Extra dental care charge for boy with autism angers parent

2019 06 12 18 52 1138 Insurance Check 400

A family in Illinois was shocked when it was hit with a $75 behavior management fee for the dental care of its 10-year-old son who has autism. The fee, which is not covered by the family's insurance, has left the boy's dad irate and refusing to pay it, according to news reports.

Michael Johnson was reportedly surprised and outraged when he received the bill with the extra charge for his son Wesley's routine dental visit. The dentist, who hasn't been identified but practices in Chicago, sent the bill to Johnson in March.

Feeling like the charge is "one more cost of having a child with special needs," Johnson promises to fight the fee. Children with developmental disorders, such as autism, have communication, sensory, and social difficulties that can make dental care difficult.

However, he may have an uphill battle.

"While I don't know the office's point of view regarding the fee explanation, it seems that the code application was proper," said dental insurance expert Teresa Duncan of Odyssey Management.

The billing code for this type of fee is available to any dentist who ends up spending more than the time allotted with a patient or if the patient requires additional staff.

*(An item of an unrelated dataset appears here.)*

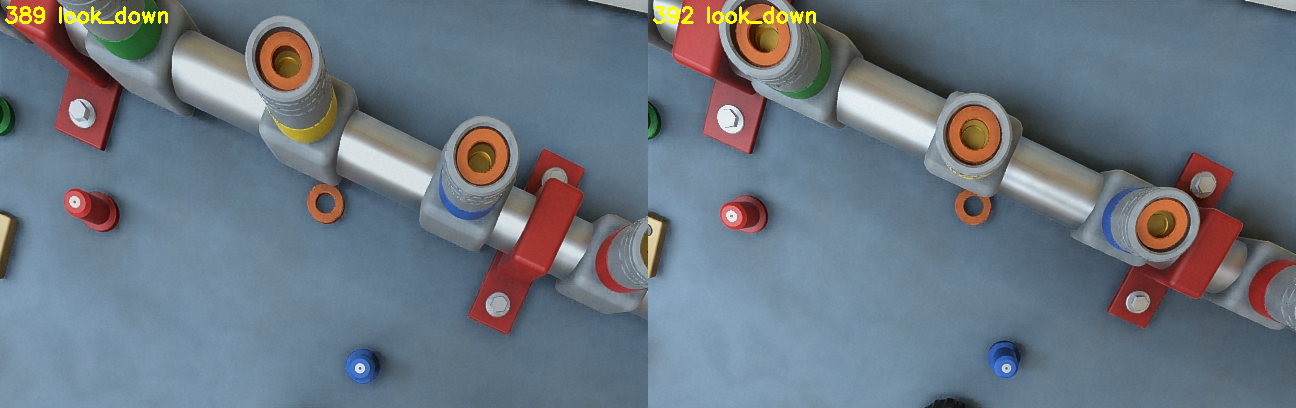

Unfortunately, many insurance companies don't reimburse this.

Johnson said that he has never told about the fee and that they hadn't received one in the past, though the boy, who has sensory issues and doesn't like being on his back, has been seeing this pediatric dentist for years. When he questioned the practice about the fee, the office said it was charged because Wesley's visit ran longer than the time it had allotted for the appointment.

Wesley and his dad attended the visit with his therapist, and, though it lasted a little longer, it was a pretty routine visit, Johnson said.

Give patients a heads up

There are ways to avoid this kind of situation.

Patients deserve to be told the expected fees for treatment, and, ideally, the cost should be explained to the patient or the patient's family prior to a visit or at least before treatment, Duncan said.

"This is not a surprise conversation that anyone would like," she said.